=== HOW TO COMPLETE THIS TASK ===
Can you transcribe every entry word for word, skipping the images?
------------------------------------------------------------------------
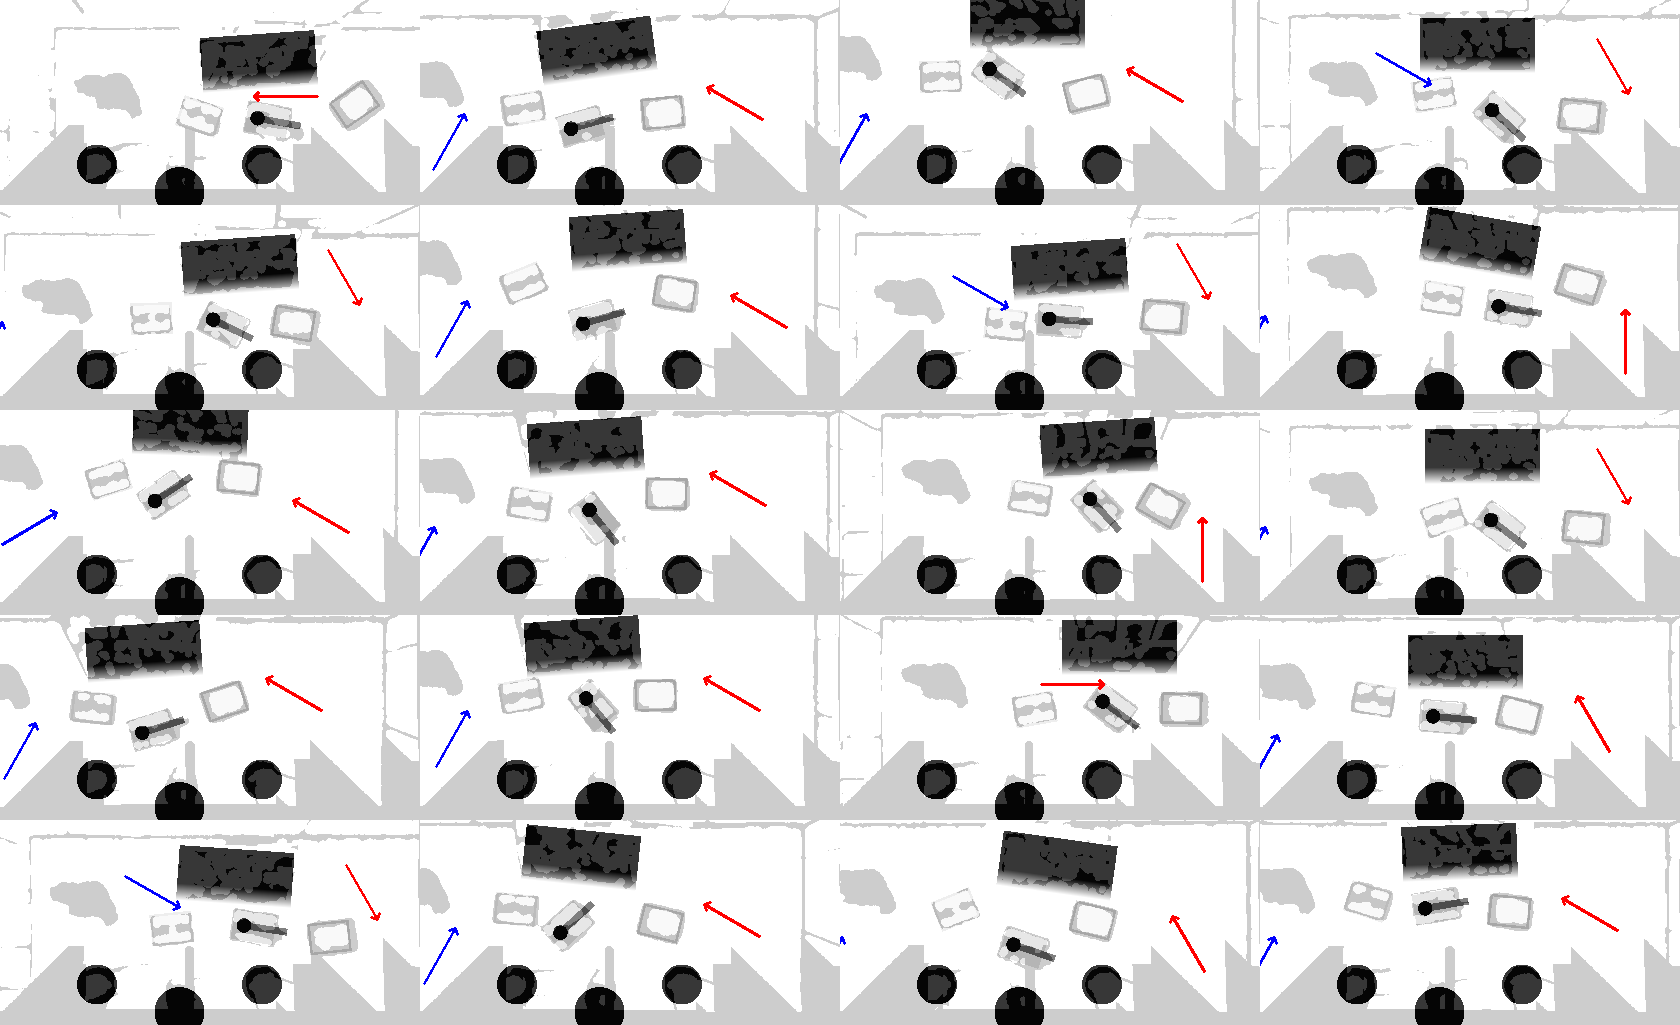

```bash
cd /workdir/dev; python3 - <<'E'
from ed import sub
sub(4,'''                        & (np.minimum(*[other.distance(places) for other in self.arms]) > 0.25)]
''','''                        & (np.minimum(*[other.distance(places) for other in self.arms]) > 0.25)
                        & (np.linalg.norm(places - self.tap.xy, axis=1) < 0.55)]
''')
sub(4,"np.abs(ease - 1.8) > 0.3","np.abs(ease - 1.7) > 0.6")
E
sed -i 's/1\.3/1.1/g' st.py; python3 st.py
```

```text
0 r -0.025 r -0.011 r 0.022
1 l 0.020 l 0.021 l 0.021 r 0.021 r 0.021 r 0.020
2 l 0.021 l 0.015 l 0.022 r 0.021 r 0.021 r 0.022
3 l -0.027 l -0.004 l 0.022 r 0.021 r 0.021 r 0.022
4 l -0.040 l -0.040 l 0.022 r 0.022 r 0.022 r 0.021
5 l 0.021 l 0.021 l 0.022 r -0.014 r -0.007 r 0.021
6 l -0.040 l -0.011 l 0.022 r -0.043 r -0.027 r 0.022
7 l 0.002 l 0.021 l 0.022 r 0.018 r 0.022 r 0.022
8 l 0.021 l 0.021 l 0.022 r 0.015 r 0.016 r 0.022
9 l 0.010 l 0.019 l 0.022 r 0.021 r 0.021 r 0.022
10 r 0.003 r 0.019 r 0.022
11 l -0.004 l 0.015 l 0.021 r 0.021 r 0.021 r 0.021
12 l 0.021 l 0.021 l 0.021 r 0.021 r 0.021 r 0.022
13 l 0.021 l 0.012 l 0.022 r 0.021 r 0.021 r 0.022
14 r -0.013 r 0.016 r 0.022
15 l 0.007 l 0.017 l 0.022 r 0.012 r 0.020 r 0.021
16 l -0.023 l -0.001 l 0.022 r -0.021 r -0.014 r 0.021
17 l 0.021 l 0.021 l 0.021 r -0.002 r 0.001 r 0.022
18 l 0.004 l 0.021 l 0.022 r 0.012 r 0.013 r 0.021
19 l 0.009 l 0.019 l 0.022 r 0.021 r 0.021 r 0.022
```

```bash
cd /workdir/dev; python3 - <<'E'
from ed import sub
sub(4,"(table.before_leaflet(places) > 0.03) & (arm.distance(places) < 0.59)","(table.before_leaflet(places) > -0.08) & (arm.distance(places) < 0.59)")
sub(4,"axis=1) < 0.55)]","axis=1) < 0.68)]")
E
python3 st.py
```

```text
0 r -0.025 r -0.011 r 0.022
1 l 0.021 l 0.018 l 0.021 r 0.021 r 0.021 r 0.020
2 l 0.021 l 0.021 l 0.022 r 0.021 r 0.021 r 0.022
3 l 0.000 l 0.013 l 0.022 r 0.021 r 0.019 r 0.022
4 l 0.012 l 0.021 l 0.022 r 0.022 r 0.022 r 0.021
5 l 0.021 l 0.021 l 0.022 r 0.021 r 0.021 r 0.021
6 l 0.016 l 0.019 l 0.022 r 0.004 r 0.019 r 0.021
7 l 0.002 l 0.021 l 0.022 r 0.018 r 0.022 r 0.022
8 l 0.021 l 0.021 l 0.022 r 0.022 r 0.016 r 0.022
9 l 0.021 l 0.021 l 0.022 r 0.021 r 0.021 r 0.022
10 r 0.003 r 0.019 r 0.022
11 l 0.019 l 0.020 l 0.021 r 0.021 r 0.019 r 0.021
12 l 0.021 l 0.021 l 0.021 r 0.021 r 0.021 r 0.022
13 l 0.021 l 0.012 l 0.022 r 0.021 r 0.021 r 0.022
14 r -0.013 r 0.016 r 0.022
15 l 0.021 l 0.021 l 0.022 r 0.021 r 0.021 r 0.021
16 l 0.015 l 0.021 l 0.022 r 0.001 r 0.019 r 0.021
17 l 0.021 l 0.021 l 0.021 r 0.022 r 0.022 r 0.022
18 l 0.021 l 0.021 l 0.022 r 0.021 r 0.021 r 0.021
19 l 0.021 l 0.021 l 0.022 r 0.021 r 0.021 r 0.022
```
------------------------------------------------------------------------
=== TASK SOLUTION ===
```bash
cd /workdir/dev; python3 - <<'E'
from ed import sub
sub(4,'''                        & (np.minimum(*[other.distance(places) for other in self.arms]) > 0.25)]
''','''                        & (np.minimum(*[other.distance(places) for other in self.arms]) > 0.25)
                        & (np.linalg.norm(places - self.tap.xy, axis=1) < 0.55)]
''')
sub(4,"np.abs(ease - 1.8) > 0.3","np.abs(ease - 1.7) > 0.6")
E
sed -i 's/1\.3/1.1/g' st.py; python3 st.py
```

```text
0 r -0.025 r -0.011 r 0.022
1 l 0.020 l 0.021 l 0.021 r 0.021 r 0.021 r 0.020
2 l 0.021 l 0.015 l 0.022 r 0.021 r 0.021 r 0.022
3 l -0.027 l -0.004 l 0.022 r 0.021 r 0.021 r 0.022
4 l -0.040 l -0.040 l 0.022 r 0.022 r 0.022 r 0.021
5 l 0.021 l 0.021 l 0.022 r -0.014 r -0.007 r 0.021
6 l -0.040 l -0.011 l 0.022 r -0.043 r -0.027 r 0.022
7 l 0.002 l 0.021 l 0.022 r 0.018 r 0.022 r 0.022
8 l 0.021 l 0.021 l 0.022 r 0.015 r 0.016 r 0.022
9 l 0.010 l 0.019 l 0.022 r 0.021 r 0.021 r 0.022
10 r 0.003 r 0.019 r 0.022
11 l -0.004 l 0.015 l 0.021 r 0.021 r 0.021 r 0.021
12 l 0.021 l 0.021 l 0.021 r 0.021 r 0.021 r 0.022
13 l 0.021 l 0.012 l 0.022 r 0.021 r 0.021 r 0.022
14 r -0.013 r 0.016 r 0.022
15 l 0.007 l 0.017 l 0.022 r 0.012 r 0.020 r 0.021
16 l -0.023 l -0.001 l 0.022 r -0.021 r -0.014 r 0.021
17 l 0.021 l 0.021 l 0.021 r -0.002 r 0.001 r 0.022
18 l 0.004 l 0.021 l 0.022 r 0.012 r 0.013 r 0.021
19 l 0.009 l 0.019 l 0.022 r 0.021 r 0.021 r 0.022
```

```bash
cd /workdir/dev; python3 - <<'E'
from ed import sub
sub(4,"(table.before_leaflet(places) > 0.03) & (arm.distance(places) < 0.59)","(table.before_leaflet(places) > -0.08) & (arm.distance(places) < 0.59)")
sub(4,"axis=1) < 0.55)]","axis=1) < 0.68)]")
E
python3 st.py
```

```text
0 r -0.025 r -0.011 r 0.022
1 l 0.021 l 0.018 l 0.021 r 0.021 r 0.021 r 0.020
2 l 0.021 l 0.021 l 0.022 r 0.021 r 0.021 r 0.022
3 l 0.000 l 0.013 l 0.022 r 0.021 r 0.019 r 0.022
4 l 0.012 l 0.021 l 0.022 r 0.022 r 0.022 r 0.021
5 l 0.021 l 0.021 l 0.022 r 0.021 r 0.021 r 0.021
6 l 0.016 l 0.019 l 0.022 r 0.004 r 0.019 r 0.021
7 l 0.002 l 0.021 l 0.022 r 0.018 r 0.022 r 0.022
8 l 0.021 l 0.021 l 0.022 r 0.022 r 0.016 r 0.022
9 l 0.021 l 0.021 l 0.022 r 0.021 r 0.021 r 0.022
10 r 0.003 r 0.019 r 0.022
11 l 0.019 l 0.020 l 0.021 r 0.021 r 0.019 r 0.021
12 l 0.021 l 0.021 l 0.021 r 0.021 r 0.021 r 0.022
13 l 0.021 l 0.012 l 0.022 r 0.021 r 0.021 r 0.022
14 r -0.013 r 0.016 r 0.022
15 l 0.021 l 0.021 l 0.022 r 0.021 r 0.021 r 0.021
16 l 0.015 l 0.021 l 0.022 r 0.001 r 0.019 r 0.021
17 l 0.021 l 0.021 l 0.021 r 0.022 r 0.022 r 0.022
18 l 0.021 l 0.021 l 0.022 r 0.021 r 0.021 r 0.021
19 l 0.021 l 0.021 l 0.022 r 0.021 r 0.021 r 0.022
```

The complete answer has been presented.